DEAR AMY: I have a close friend who lives in another state. My friend is married to a minister, "Bret," who is friends with another minister in another church. (I will call the second minister "Steve.")

Steve is about 60 years old and unmarried. For at least 10 years he has hosted teenage boys in his home, sometimes as foster children and sometimes as exchange students.

With many of these boys, Steve has engaged in sexually inappropriate behavior, which my friend has described to me.

One of these children suffered a breakdown, and his parents had to fly over from Europe to retrieve him.

Now Steve is hosting a 16-year-old exchange student with whom he is having a sexual relationship. (The age of consent in this state is 16, and the relationship is apparently consensual.)

My friend was very upset about this. I told her that she needed to tell the authorities.
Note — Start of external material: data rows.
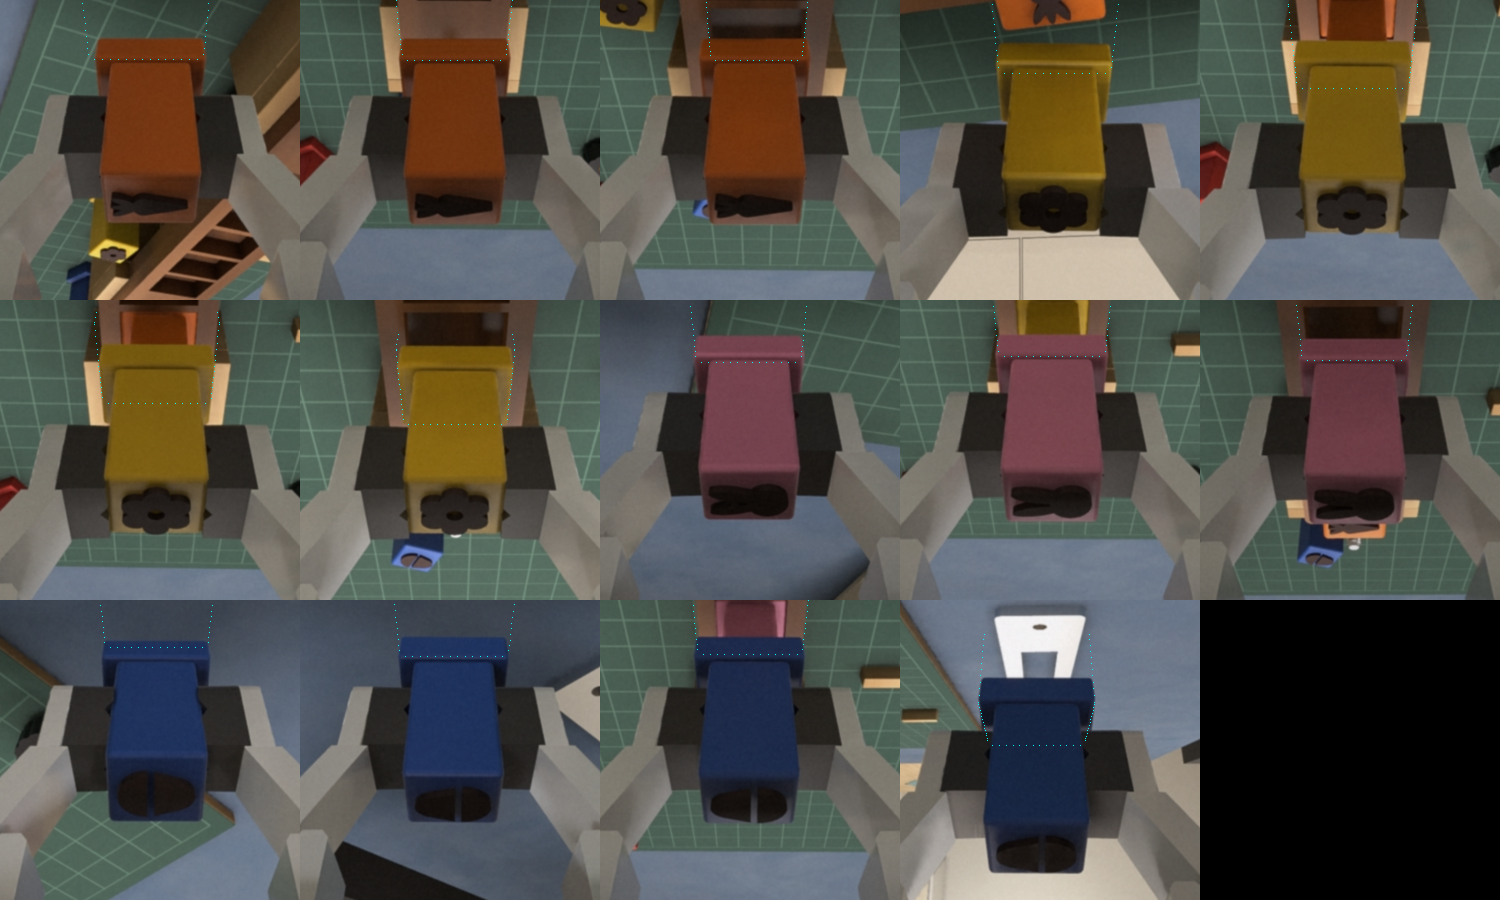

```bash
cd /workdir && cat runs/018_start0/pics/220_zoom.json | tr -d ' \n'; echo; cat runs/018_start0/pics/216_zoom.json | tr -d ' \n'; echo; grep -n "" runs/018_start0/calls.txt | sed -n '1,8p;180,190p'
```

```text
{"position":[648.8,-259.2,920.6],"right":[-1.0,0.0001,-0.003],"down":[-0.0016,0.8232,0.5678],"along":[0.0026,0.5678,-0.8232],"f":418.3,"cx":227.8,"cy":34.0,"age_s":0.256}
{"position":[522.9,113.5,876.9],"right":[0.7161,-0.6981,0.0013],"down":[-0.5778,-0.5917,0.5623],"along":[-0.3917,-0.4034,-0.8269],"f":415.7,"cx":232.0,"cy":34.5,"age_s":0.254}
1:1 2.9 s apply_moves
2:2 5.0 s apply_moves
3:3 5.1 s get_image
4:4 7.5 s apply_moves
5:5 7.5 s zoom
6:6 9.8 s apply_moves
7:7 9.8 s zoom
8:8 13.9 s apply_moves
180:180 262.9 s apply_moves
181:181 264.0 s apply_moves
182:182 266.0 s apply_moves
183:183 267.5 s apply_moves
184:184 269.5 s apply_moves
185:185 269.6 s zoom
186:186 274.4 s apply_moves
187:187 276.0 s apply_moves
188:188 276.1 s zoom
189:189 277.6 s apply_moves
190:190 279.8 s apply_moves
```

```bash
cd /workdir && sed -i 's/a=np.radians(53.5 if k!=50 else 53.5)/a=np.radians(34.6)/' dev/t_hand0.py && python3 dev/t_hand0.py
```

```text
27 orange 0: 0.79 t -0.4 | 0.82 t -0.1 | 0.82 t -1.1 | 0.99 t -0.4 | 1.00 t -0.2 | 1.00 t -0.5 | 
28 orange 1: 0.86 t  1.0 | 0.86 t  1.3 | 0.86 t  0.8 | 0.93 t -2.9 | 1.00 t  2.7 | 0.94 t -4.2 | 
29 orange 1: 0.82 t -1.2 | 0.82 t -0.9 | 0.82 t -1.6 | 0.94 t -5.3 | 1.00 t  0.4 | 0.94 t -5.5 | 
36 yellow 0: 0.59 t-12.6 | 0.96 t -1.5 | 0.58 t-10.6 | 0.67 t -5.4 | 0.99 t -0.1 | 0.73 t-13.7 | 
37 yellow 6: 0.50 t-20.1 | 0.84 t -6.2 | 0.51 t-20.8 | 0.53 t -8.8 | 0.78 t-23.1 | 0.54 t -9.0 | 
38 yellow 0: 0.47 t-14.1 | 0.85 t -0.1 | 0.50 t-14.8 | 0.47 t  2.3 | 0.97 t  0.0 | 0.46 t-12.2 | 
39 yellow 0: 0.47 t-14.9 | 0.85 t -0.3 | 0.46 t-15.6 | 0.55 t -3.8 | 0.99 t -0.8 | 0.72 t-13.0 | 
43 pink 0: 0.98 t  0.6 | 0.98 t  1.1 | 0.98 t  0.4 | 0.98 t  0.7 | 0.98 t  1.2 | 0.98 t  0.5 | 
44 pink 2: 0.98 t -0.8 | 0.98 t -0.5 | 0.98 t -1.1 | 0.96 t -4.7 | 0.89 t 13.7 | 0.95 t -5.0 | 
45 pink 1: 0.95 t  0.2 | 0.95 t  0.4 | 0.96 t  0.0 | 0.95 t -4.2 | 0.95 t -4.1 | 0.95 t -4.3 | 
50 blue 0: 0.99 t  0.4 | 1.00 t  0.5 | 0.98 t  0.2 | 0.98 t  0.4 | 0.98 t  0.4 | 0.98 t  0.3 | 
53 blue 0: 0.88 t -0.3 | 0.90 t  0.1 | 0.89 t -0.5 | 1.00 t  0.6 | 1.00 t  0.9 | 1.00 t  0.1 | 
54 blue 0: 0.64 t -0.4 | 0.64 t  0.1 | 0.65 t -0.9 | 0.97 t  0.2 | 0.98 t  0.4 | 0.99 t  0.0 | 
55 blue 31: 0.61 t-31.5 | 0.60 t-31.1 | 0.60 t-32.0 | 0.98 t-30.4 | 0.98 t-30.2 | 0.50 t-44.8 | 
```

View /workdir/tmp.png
It has been several months now, and neither she nor her husband has done anything except talk to Steve and try to persuade him to stop.

I am tempted to call somebody myself, but A. I was told this information in confidence, and B, I have no direct knowledge of any of this.

I don't know if Steve's actions are illegal, but it certainly seems that he is unfit to serve as a foster parent.

What do you suggest I do? -- Worried

DEAR WORRIED: The knowledge (or belief) that a crime is being committed absolves you of the implicit promise of keeping a confidence.

If your friends' account of this activity is true, then their silence about this makes them complicit.